= FRAG-12 =

Type of shotgun shell

A FRAG-12 with the fins deployed.

The FRAG-12 is a specialized 12-gauge shotgun shell which contains a small amount of high explosive to breach intermediate barriers, defeat light armored vehicles and disrupt IEDs. The shell was designed by the Special Cartridge Company in London, England. Later its patent extended to Olympic Technologies Ltd in Gibraltar.

The shell uses a 50 mm long metal body filled with 3.4 g of composition A5. Four folding fins spring out after leaving the muzzle. The shell arms at 3 m and explodes on impact by MIL SPEC 1316 fuze. It has a maximum range of 200 m.

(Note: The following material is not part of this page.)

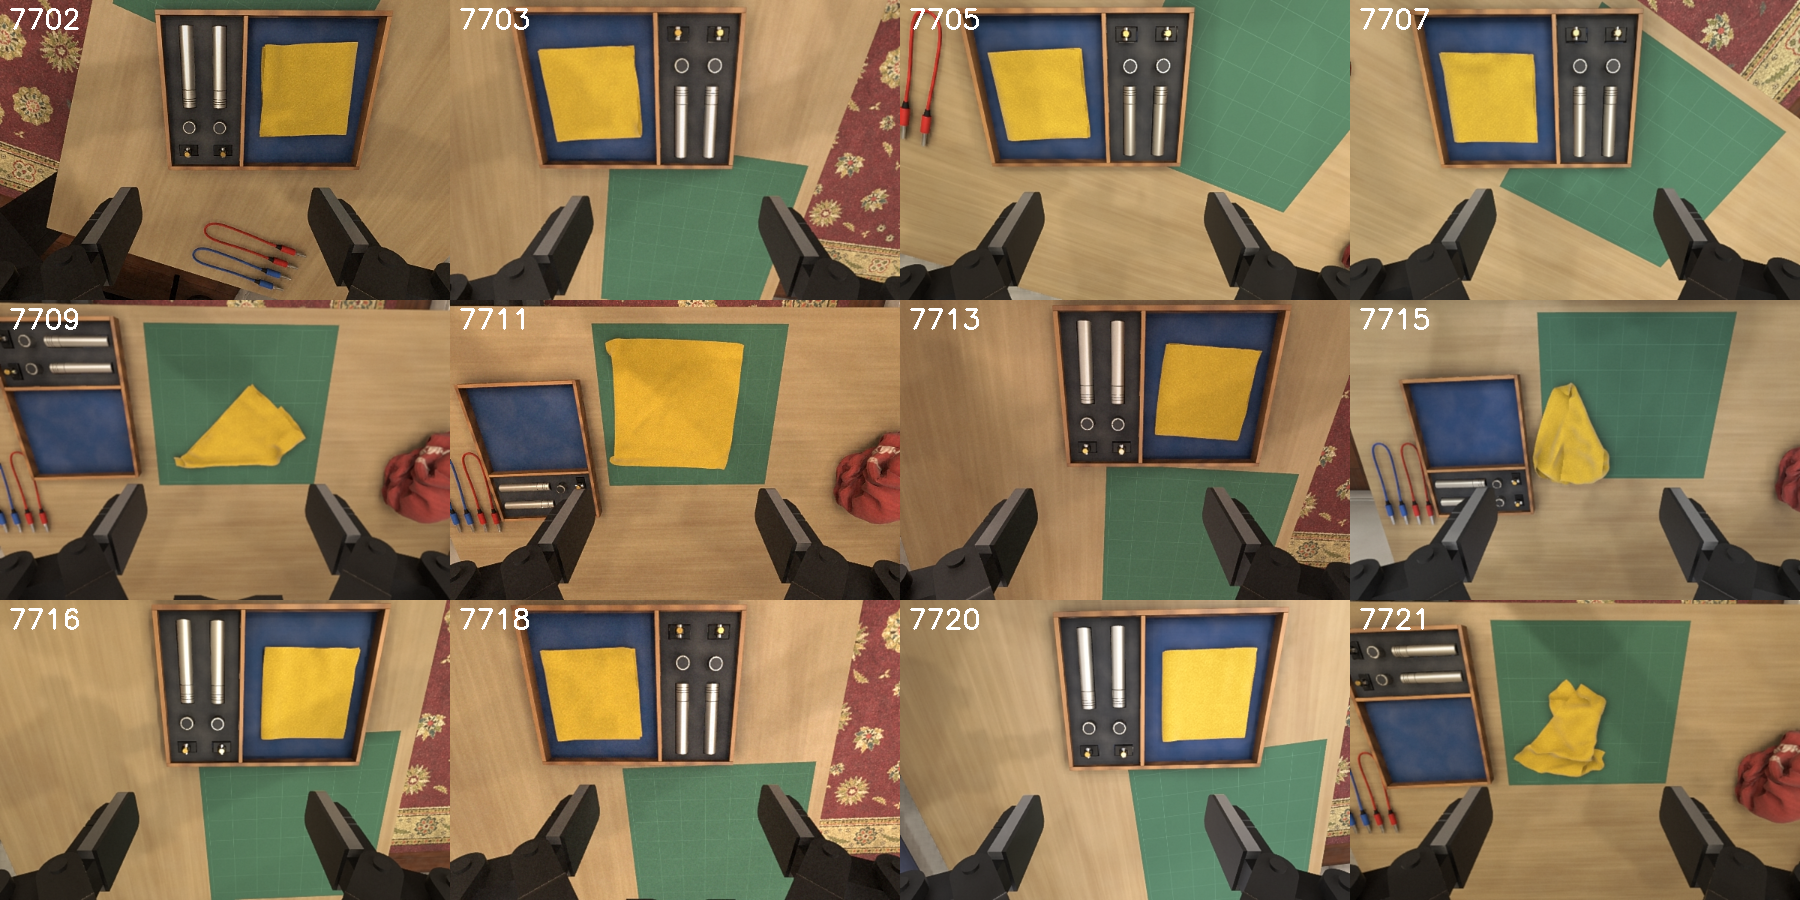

A company called Combined Systems, Inc. sells FRAG-12 under the name FRAG12HE. The rounds have low popularity due to relative high cost to performance ratio, limited application, and being limited to military only purchase. Sales seem to be limited because of the wide array of other available rounds for military users in more suitable calibers such as 20×30 mmB K-11, 20×42 mmB PAW 20, 25×40 mmB XM25, 25×59 mmB LW25, 30×29 mmB VOG-17, 35 mm CL DFS10 VOG-17, 35×32 mmSR DF87, 40 mm CL VOG-25M, 40×46 mmSR LV, 40×51 mmSR MV, 40×53 mmSR HV and 40 mm CL Balkan calibers used by the M203, M320, Milkor MGL, AG-C/EGLM, GP-25, and similar dedicated grenade launcher devices. The round was widely advertised with the Atchisson AA-12 assault shotgun.